Pelaku berinisial A, warga Tulungagung, ditangkap saat mengemudikan mobil Toyota Voxy mewah bernilai sekitar Rp 700 juta. Operasi penangkapan ini melibatkan tim Jatanras Ditreskrimum Polda Jatim bersama Satreskrim gabungan dari Polres Ngawi dan Tulungagung.
Proses penangkapan sempat terekam dalam video berdurasi 34 detik yang viral di media sosial. Dalam video tersebut, petugas membuntuti mobil pelaku hingga akhirnya menghentikannya di Traffic Light dekat Makam Bulusari, Kota Madiun. Pelaku langsung diseret keluar dari mobil dan dibawa ke kendaraan polisi.
Setelah ditangkap, pelaku mengungkap lokasi beberapa potongan tubuh korban yang sebelumnya belum ditemukan.
Kepala korban ditemukan di kawasan Watulimo, Kabupaten Trenggalek, terbungkus plastik kresek putih berlapis-lapis. Sementara itu, kaki kanan dan kiri korban ditemukan di pinggir jalan kawasan hutan Kecamatan Sampung, Kabupaten Ponorogo.
Awal Penemuan Jenazah Korban
Kasus ini bermula saat jenazah Uswatun Hasanah ditemukan pada Kamis (23/1/2025) di saluran air Desa Dadapan, Kecamatan Kendal, Ngawi. Tubuh korban ditemukan dalam koper merah merek Rein Deer, namun dalam kondisi tidak utuh.
Identitas korban berhasil diungkap menggunakan teknologi MAMBIS (Mobile Automated Multi-Biometric Identification System). Jenazah korban telah dimakamkan oleh keluarga di Desa Sidodadi, Kecamatan Garum, Kabupaten Blitar, pada Jumat malam (24/1/2025).
Polres Ngawi, bersama Polda Jatim, terus melakukan pendalaman kasus ini.
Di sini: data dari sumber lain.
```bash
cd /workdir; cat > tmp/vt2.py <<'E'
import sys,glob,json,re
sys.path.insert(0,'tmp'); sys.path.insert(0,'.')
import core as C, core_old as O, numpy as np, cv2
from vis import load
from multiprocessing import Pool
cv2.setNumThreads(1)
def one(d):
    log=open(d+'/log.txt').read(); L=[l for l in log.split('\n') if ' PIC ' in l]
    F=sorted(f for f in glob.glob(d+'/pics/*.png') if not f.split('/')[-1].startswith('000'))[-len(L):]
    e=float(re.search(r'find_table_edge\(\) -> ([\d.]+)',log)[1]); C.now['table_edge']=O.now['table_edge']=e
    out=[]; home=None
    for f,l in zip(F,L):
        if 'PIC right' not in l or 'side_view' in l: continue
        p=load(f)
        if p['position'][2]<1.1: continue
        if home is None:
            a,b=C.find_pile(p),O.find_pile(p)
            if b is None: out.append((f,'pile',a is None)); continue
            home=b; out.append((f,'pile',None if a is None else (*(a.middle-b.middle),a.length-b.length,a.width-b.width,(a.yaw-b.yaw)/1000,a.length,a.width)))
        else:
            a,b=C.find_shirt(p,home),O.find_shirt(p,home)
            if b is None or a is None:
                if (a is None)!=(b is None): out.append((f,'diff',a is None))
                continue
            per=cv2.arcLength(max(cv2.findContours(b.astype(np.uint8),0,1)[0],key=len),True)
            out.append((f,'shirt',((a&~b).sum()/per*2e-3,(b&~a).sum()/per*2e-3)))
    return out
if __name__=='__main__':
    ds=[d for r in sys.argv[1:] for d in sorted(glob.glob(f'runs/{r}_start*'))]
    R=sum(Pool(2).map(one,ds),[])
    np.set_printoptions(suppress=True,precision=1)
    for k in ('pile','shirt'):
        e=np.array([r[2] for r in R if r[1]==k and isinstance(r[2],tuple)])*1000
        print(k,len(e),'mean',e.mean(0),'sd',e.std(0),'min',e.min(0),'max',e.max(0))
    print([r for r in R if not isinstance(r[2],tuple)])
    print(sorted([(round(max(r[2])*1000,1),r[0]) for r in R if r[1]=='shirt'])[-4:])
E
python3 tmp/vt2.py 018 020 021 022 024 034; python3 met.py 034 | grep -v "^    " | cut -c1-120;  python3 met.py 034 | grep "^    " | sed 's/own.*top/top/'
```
Polisi juga telah memeriksa sejumlah saksi, termasuk pihak keluarga, untuk mengungkap motif dan kronologi pembunuhan.
Kasat Reskrim Polres Ngawi, AKP Joshua Peter Krisnawan, menyatakan bahwa penyelidikan masih berlangsung. “Kami belum bisa memastikan secara detail di mana korban bertemu dengan pelaku. Ada kemungkinan pertemuan terjadi di Tulungagung, namun semuanya masih dalam proses pemeriksaan,” ujarnya.
AKP Joshua juga menegaskan komitmen pihaknya untuk menangani kasus ini secara profesional dengan pendekatan scientific crime investigation.
Dalam upaya pengusutan, polisi turut melakukan olah tempat kejadian perkara (TKP) di salah satu hotel di Kota Kediri secara tertutup. Penyelidikan ini bertujuan untuk mengumpulkan bukti tambahan yang dapat memperkuat kasus.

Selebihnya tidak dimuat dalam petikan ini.